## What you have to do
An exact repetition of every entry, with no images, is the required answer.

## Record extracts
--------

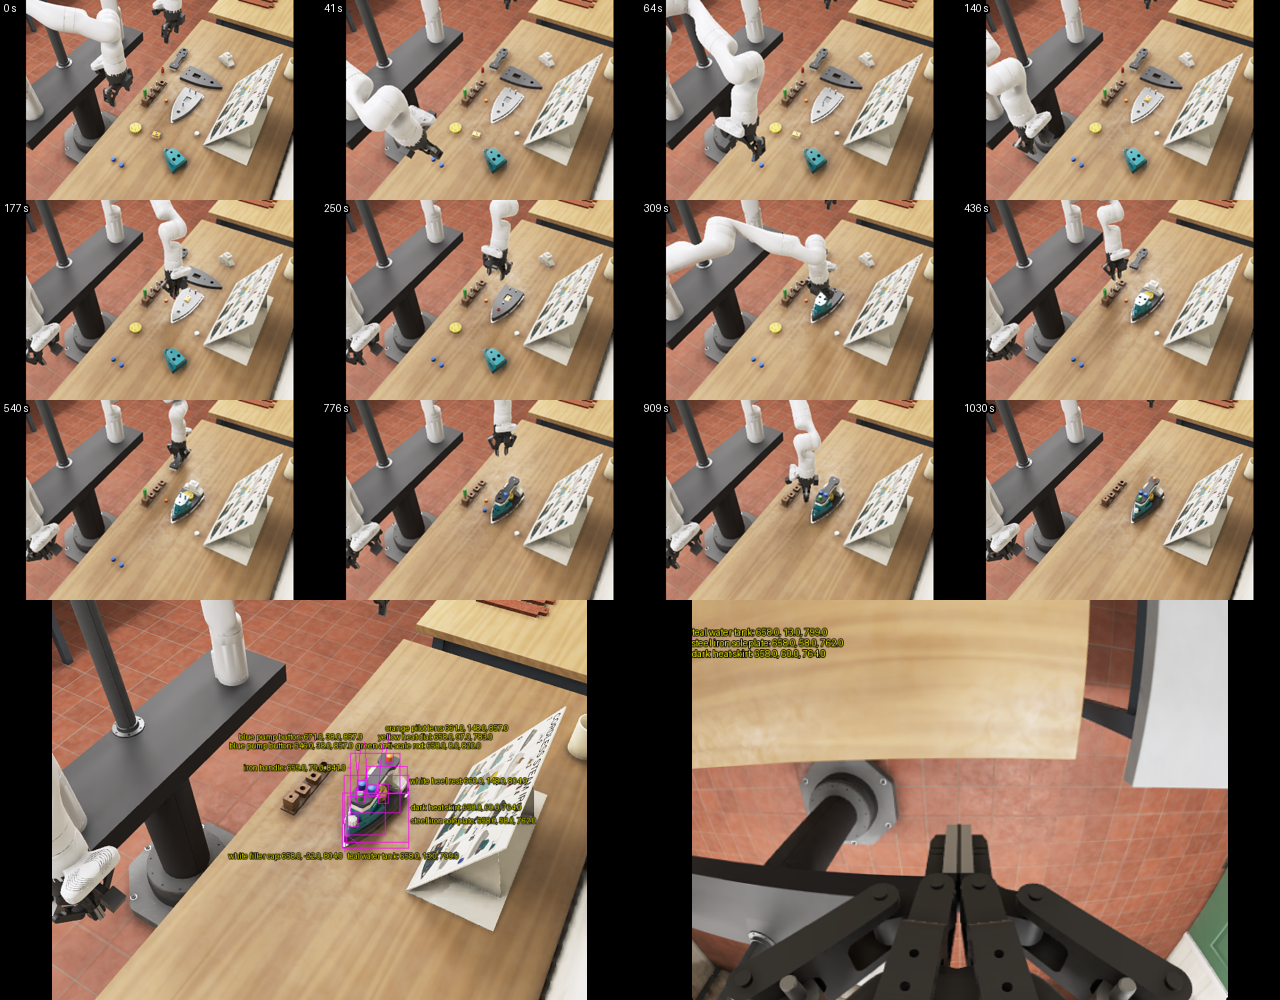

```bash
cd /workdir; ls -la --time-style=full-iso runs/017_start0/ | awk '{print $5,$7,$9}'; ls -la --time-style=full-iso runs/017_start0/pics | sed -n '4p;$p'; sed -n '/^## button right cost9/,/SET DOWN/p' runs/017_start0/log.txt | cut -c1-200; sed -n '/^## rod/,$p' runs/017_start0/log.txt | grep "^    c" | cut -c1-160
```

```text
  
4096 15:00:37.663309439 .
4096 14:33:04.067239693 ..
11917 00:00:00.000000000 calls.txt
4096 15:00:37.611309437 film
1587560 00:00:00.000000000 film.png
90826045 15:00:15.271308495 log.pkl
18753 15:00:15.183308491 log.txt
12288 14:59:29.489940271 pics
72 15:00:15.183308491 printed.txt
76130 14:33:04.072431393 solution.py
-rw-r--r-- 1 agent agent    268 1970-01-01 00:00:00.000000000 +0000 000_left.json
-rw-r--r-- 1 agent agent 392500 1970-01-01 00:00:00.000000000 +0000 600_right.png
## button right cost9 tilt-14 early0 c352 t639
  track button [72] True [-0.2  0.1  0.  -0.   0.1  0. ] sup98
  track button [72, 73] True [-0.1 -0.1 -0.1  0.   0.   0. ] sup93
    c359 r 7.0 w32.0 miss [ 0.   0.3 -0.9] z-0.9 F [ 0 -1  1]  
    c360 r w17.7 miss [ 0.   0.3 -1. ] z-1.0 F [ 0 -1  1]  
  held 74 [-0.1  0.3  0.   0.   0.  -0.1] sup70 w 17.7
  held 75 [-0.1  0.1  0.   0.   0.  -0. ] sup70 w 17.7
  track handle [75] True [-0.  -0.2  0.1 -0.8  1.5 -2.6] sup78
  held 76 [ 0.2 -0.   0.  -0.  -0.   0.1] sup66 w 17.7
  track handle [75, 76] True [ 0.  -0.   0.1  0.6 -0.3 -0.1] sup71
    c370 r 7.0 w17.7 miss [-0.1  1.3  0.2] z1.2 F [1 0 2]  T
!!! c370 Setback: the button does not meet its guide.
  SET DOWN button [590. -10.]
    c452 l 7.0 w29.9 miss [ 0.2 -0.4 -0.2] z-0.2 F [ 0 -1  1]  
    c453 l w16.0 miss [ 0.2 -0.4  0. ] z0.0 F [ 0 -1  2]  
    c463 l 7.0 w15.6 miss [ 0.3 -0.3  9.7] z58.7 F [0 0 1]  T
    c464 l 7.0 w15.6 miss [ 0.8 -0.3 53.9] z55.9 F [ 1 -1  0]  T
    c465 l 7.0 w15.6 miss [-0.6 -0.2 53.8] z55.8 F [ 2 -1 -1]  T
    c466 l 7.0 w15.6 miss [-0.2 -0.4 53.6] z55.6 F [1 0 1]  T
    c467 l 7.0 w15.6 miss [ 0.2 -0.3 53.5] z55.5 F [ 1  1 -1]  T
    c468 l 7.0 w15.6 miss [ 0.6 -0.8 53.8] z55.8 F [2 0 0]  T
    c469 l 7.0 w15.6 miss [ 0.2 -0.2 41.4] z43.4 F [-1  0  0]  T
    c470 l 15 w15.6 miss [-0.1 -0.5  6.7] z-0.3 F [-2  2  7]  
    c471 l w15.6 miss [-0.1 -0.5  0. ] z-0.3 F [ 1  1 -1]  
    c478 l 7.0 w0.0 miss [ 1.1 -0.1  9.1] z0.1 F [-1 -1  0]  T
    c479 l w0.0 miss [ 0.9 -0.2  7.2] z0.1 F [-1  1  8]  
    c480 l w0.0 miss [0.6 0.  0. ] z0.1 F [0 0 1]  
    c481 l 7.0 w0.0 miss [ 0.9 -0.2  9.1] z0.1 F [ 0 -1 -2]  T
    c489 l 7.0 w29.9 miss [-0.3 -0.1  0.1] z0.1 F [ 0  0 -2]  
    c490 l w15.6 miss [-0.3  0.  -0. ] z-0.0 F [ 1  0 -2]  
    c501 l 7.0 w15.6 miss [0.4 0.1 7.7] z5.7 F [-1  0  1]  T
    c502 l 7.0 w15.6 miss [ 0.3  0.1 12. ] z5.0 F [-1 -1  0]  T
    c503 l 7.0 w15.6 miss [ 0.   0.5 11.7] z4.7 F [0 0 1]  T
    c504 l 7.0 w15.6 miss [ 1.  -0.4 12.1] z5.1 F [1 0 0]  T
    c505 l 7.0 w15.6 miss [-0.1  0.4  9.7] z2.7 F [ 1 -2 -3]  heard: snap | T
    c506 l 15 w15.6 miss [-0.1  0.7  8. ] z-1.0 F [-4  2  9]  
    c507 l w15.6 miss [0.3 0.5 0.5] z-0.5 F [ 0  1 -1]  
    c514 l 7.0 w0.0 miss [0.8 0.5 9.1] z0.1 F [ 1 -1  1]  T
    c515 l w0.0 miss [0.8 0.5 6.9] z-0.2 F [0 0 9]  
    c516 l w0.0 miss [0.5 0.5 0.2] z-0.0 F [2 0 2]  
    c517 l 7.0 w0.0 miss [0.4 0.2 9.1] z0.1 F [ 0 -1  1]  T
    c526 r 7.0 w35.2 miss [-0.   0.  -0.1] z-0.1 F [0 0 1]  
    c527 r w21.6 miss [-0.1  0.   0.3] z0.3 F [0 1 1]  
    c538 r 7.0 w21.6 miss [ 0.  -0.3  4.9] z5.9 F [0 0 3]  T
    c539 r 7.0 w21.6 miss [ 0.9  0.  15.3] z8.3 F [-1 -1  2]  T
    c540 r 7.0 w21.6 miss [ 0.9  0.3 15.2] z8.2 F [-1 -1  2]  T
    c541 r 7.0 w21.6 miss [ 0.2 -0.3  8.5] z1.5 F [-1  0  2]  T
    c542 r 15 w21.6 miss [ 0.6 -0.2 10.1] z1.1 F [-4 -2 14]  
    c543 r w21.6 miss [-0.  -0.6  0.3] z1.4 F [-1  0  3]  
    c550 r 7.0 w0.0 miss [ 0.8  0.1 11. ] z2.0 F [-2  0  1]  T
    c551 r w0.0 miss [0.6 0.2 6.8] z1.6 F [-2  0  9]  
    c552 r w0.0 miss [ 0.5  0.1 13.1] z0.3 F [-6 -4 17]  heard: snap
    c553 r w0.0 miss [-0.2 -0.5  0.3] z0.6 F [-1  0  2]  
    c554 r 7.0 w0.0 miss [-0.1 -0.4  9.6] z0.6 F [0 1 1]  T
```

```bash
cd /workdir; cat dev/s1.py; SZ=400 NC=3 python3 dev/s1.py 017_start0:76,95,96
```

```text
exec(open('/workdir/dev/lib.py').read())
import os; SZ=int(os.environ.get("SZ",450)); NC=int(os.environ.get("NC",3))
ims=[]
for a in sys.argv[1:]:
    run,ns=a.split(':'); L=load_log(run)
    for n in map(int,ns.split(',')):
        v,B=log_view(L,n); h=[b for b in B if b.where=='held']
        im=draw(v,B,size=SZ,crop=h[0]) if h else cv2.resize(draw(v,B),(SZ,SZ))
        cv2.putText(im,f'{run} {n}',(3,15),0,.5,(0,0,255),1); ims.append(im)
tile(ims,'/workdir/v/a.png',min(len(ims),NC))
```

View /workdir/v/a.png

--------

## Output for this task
```bash
cd /workdir; ls -la --time-style=full-iso runs/017_start0/ | awk '{print $5,$7,$9}'; ls -la --time-style=full-iso runs/017_start0/pics | sed -n '4p;$p'; sed -n '/^## button right cost9/,/SET DOWN/p' runs/017_start0/log.txt | cut -c1-200; sed -n '/^## rod/,$p' runs/017_start0/log.txt | grep "^    c" | cut -c1-160
```

```text
  
4096 15:00:37.663309439 .
4096 14:33:04.067239693 ..
11917 00:00:00.000000000 calls.txt
4096 15:00:37.611309437 film
1587560 00:00:00.000000000 film.png
90826045 15:00:15.271308495 log.pkl
18753 15:00:15.183308491 log.txt
12288 14:59:29.489940271 pics
72 15:00:15.183308491 printed.txt
76130 14:33:04.072431393 solution.py
-rw-r--r-- 1 agent agent    268 1970-01-01 00:00:00.000000000 +0000 000_left.json
-rw-r--r-- 1 agent agent 392500 1970-01-01 00:00:00.000000000 +0000 600_right.png
## button right cost9 tilt-14 early0 c352 t639
  track button [72] True [-0.2  0.1  0.  -0.   0.1  0. ] sup98
  track button [72, 73] True [-0.1 -0.1 -0.1  0.   0.   0. ] sup93
    c359 r 7.0 w32.0 miss [ 0.   0.3 -0.9] z-0.9 F [ 0 -1  1]  
    c360 r w17.7 miss [ 0.   0.3 -1. ] z-1.0 F [ 0 -1  1]  
  held 74 [-0.1  0.3  0.   0.   0.  -0.1] sup70 w 17.7
  held 75 [-0.1  0.1  0.   0.   0.  -0. ] sup70 w 17.7
  track handle [75] True [-0.  -0.2  0.1 -0.8  1.5 -2.6] sup78
  held 76 [ 0.2 -0.   0.  -0.  -0.   0.1] sup66 w 17.7
  track handle [75, 76] True [ 0.  -0.   0.1  0.6 -0.3 -0.1] sup71
    c370 r 7.0 w17.7 miss [-0.1  1.3  0.2] z1.2 F [1 0 2]  T
!!! c370 Setback: the button does not meet its guide.
  SET DOWN button [590. -10.]
    c452 l 7.0 w29.9 miss [ 0.2 -0.4 -0.2] z-0.2 F [ 0 -1  1]  
    c453 l w16.0 miss [ 0.2 -0.4  0. ] z0.0 F [ 0 -1  2]  
    c463 l 7.0 w15.6 miss [ 0.3 -0.3  9.7] z58.7 F [0 0 1]  T
    c464 l 7.0 w15.6 miss [ 0.8 -0.3 53.9] z55.9 F [ 1 -1  0]  T
    c465 l 7.0 w15.6 miss [-0.6 -0.2 53.8] z55.8 F [ 2 -1 -1]  T
    c466 l 7.0 w15.6 miss [-0.2 -0.4 53.6] z55.6 F [1 0 1]  T
    c467 l 7.0 w15.6 miss [ 0.2 -0.3 53.5] z55.5 F [ 1  1 -1]  T
    c468 l 7.0 w15.6 miss [ 0.6 -0.8 53.8] z55.8 F [2 0 0]  T
    c469 l 7.0 w15.6 miss [ 0.2 -0.2 41.4] z43.4 F [-1  0  0]  T
    c470 l 15 w15.6 miss [-0.1 -0.5  6.7] z-0.3 F [-2  2  7]  
    c471 l w15.6 miss [-0.1 -0.5  0. ] z-0.3 F [ 1  1 -1]  
    c478 l 7.0 w0.0 miss [ 1.1 -0.1  9.1] z0.1 F [-1 -1  0]  T
    c479 l w0.0 miss [ 0.9 -0.2  7.2] z0.1 F [-1  1  8]  
    c480 l w0.0 miss [0.6 0.  0. ] z0.1 F [0 0 1]  
    c481 l 7.0 w0.0 miss [ 0.9 -0.2  9.1] z0.1 F [ 0 -1 -2]  T
    c489 l 7.0 w29.9 miss [-0.3 -0.1  0.1] z0.1 F [ 0  0 -2]  
    c490 l w15.6 miss [-0.3  0.  -0. ] z-0.0 F [ 1  0 -2]  
    c501 l 7.0 w15.6 miss [0.4 0.1 7.7] z5.7 F [-1  0  1]  T
    c502 l 7.0 w15.6 miss [ 0.3  0.1 12. ] z5.0 F [-1 -1  0]  T
    c503 l 7.0 w15.6 miss [ 0.   0.5 11.7] z4.7 F [0 0 1]  T
    c504 l 7.0 w15.6 miss [ 1.  -0.4 12.1] z5.1 F [1 0 0]  T
    c505 l 7.0 w15.6 miss [-0.1  0.4  9.7] z2.7 F [ 1 -2 -3]  heard: snap | T
    c506 l 15 w15.6 miss [-0.1  0.7  8. ] z-1.0 F [-4  2  9]  
    c507 l w15.6 miss [0.3 0.5 0.5] z-0.5 F [ 0  1 -1]  
    c514 l 7.0 w0.0 miss [0.8 0.5 9.1] z0.1 F [ 1 -1  1]  T
    c515 l w0.0 miss [0.8 0.5 6.9] z-0.2 F [0 0 9]  
    c516 l w0.0 miss [0.5 0.5 0.2] z-0.0 F [2 0 2]  
    c517 l 7.0 w0.0 miss [0.4 0.2 9.1] z0.1 F [ 0 -1  1]  T
    c526 r 7.0 w35.2 miss [-0.   0.  -0.1] z-0.1 F [0 0 1]  
    c527 r w21.6 miss [-0.1  0.   0.3] z0.3 F [0 1 1]  
    c538 r 7.0 w21.6 miss [ 0.  -0.3  4.9] z5.9 F [0 0 3]  T
    c539 r 7.0 w21.6 miss [ 0.9  0.  15.3] z8.3 F [-1 -1  2]  T
    c540 r 7.0 w21.6 miss [ 0.9  0.3 15.2] z8.2 F [-1 -1  2]  T
    c541 r 7.0 w21.6 miss [ 0.2 -0.3  8.5] z1.5 F [-1  0  2]  T
    c542 r 15 w21.6 miss [ 0.6 -0.2 10.1] z1.1 F [-4 -2 14]  
    c543 r w21.6 miss [-0.  -0.6  0.3] z1.4 F [-1  0  3]  
    c550 r 7.0 w0.0 miss [ 0.8  0.1 11. ] z2.0 F [-2  0  1]  T
    c551 r w0.0 miss [0.6 0.2 6.8] z1.6 F [-2  0  9]  
    c552 r w0.0 miss [ 0.5  0.1 13.1] z0.3 F [-6 -4 17]  heard: snap
    c553 r w0.0 miss [-0.2 -0.5  0.3] z0.6 F [-1  0  2]  
    c554 r 7.0 w0.0 miss [-0.1 -0.4  9.6] z0.6 F [0 1 1]  T
```

```bash
cd /workdir; cat dev/s1.py; SZ=400 NC=3 python3 dev/s1.py 017_start0:76,95,96
```

```text
exec(open('/workdir/dev/lib.py').read())
import os; SZ=int(os.environ.get("SZ",450)); NC=int(os.environ.get("NC",3))
ims=[]
for a in sys.argv[1:]:
    run,ns=a.split(':'); L=load_log(run)
    for n in map(int,ns.split(',')):
        v,B=log_view(L,n); h=[b for b in B if b.where=='held']
        im=draw(v,B,size=SZ,crop=h[0]) if h else cv2.resize(draw(v,B),(SZ,SZ))
        cv2.putText(im,f'{run} {n}',(3,15),0,.5,(0,0,255),1); ims.append(im)
tile(ims,'/workdir/v/a.png',min(len(ims),NC))
```

View /workdir/v/a.png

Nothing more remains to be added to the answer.